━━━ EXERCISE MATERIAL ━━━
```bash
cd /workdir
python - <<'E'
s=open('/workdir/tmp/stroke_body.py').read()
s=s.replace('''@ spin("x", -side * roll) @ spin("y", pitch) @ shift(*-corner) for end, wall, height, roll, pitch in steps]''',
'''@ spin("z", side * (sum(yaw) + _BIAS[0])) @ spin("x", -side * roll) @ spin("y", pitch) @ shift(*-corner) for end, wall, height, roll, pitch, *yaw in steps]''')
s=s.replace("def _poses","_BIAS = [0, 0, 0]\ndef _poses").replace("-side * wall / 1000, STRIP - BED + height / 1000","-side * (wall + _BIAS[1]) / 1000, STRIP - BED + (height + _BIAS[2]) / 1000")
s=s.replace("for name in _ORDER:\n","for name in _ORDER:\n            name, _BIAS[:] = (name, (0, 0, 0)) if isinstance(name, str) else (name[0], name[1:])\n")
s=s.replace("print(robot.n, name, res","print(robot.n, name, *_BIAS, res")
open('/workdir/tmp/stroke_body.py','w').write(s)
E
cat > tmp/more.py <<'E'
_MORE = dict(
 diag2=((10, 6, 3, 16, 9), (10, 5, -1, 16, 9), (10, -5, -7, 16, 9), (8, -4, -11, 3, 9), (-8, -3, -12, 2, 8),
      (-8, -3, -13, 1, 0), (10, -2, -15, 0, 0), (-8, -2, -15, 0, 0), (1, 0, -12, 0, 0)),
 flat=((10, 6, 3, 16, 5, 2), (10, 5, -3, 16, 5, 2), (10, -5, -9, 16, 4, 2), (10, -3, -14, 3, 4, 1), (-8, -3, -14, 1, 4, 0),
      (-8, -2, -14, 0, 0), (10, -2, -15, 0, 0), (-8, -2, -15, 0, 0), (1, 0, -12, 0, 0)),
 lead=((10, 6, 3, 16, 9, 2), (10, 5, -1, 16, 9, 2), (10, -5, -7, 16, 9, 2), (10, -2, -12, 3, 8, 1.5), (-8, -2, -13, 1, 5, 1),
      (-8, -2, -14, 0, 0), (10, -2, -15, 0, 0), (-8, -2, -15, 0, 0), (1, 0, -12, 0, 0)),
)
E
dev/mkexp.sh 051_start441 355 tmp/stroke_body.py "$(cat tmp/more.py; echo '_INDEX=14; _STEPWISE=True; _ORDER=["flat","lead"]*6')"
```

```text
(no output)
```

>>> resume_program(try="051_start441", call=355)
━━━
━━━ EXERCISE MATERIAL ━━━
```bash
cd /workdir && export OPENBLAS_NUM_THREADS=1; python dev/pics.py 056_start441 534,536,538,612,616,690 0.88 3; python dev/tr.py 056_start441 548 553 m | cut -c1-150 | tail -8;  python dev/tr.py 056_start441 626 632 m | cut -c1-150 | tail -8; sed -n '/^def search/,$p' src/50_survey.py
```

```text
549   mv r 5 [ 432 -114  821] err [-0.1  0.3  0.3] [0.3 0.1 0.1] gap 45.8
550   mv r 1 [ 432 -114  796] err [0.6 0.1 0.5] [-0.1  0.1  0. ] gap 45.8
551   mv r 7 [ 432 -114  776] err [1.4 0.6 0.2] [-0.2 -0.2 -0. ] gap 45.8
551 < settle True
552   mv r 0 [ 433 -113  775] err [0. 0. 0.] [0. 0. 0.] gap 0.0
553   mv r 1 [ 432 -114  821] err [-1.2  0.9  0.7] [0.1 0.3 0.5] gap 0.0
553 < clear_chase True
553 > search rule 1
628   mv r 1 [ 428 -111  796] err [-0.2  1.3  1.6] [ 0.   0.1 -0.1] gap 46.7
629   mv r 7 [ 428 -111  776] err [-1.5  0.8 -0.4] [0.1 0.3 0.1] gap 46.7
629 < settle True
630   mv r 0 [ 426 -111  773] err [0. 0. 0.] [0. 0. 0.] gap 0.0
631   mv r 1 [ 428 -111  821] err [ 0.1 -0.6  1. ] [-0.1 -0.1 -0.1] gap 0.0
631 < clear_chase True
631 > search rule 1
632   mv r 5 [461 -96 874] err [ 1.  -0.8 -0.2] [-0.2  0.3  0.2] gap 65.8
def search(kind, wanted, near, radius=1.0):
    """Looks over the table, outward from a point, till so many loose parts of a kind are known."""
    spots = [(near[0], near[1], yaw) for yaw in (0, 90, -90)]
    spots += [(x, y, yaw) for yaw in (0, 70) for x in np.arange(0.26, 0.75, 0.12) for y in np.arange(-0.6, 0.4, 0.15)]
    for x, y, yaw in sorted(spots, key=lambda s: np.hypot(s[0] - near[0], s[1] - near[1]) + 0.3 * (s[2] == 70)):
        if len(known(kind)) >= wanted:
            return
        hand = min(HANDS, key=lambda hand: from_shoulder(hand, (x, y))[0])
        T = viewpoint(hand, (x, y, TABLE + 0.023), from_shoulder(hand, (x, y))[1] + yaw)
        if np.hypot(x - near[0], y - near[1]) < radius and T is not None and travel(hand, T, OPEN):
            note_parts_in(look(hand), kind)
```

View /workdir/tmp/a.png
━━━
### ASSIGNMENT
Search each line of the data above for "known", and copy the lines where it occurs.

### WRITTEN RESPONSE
    """Looks over the table, outward from a point, till so many loose parts of a kind are known."""
        if len(known(kind)) >= wanted:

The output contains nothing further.